Nor was the lady always the peccant person. On one occasion madame de Graffigny writes: "Voltaire is in a state resembling madness. He torments his friend till I am forced to pity her. She has made me her confidant. Voltaire is really mad. One day we were about to act a comedy—every one was ready, when the post came in; he received unpleasant letters: he burst forth into exclamations of anguish, and fell into a species of convulsions. Madame du Châtelet came to me with tears in her eyes, and begged me to put off the play. Yesterday he had an interval of quiet, and we acted. How strange that, with all his genius, he should be so absurd!"

Voltaire's disquiet arose from some defamatory attacks made on him by J. B. Rousseau and the abbé Desfontaines. We have seen the history of his intercourse with the former; it was unworthy the poet to revenge himself by libels. Voltaire had exerted his influence to save Desfontaines when accused of a capital offence: he was repaid by the publication of calumnies. The attacks deserved contempt only; but Voltaire could not be brought to this opinion: "I must have reparation," he writes to a friend, "or I die dishonoured. Facts and the most shocking impostures are in question. You know not to what a degree the abbé Desfontaines is the oracle of the provinces. I am told that he is despised in Paris; yet his 'Observations' sell better than any other work. My silence drives him to despair, you say. Ah, how little do you know him! He will take my silence as a mark of submission; and I shall be disgraced by the most despicable man alive, without the smallest act of revenge—without justifying myself."

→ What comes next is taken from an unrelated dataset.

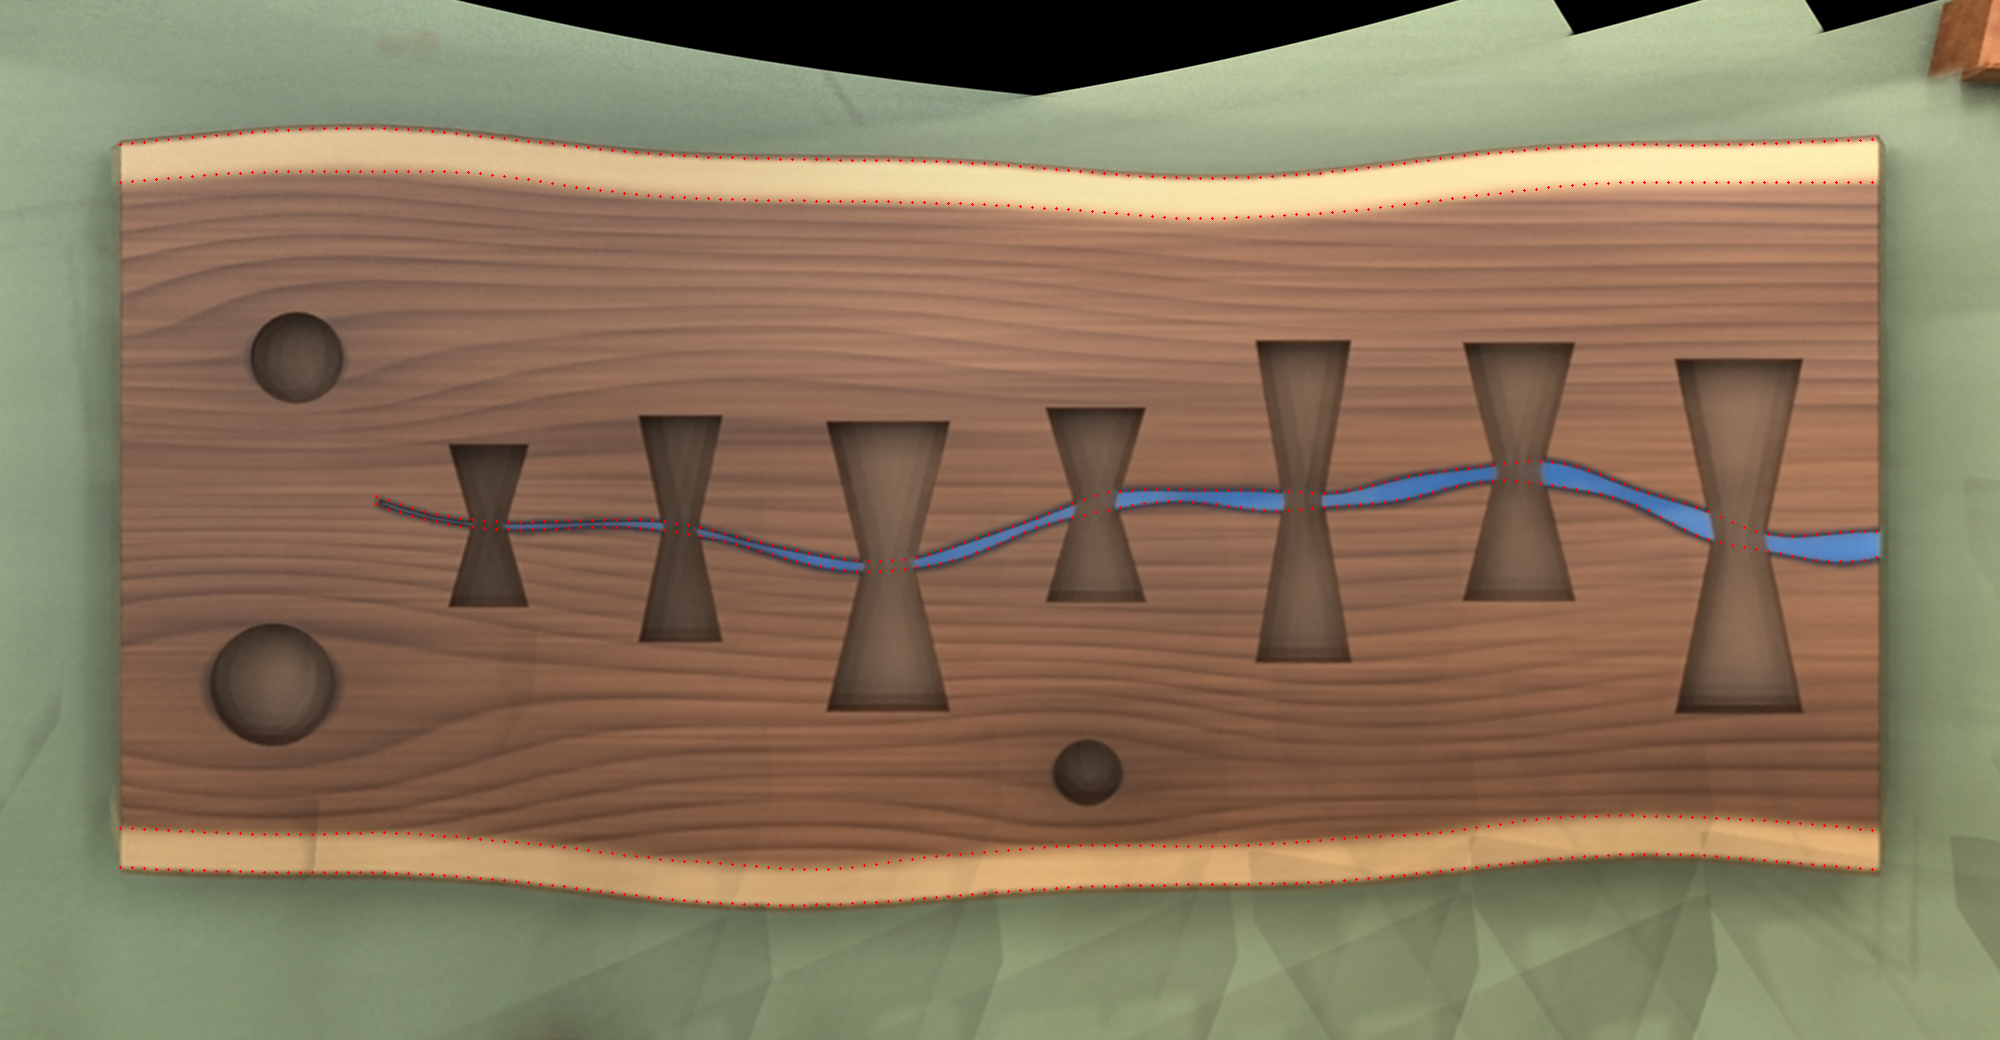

With these feelings he thought it necessary to write a defence. He proposed, at one time, entering on a lawsuit. And, to add to his troubles, his friend Thiriot acted a weak, tergiversating part. Weak in health, irritated in temper by excessive application, he was in a state of too great excitement to judge calmly and act with dignity. For six months every occupation was postponed to his desire of vengeance; a serious attack of illness was the consequence. With this unfortunate susceptibility when defamed, we must contrast his patience under every other species of annoyance, and his constant benevolence. He suffered various pecuniary losses at this time, but never complained, nor ceased to benefit several literary men who had no resource except in his generosity.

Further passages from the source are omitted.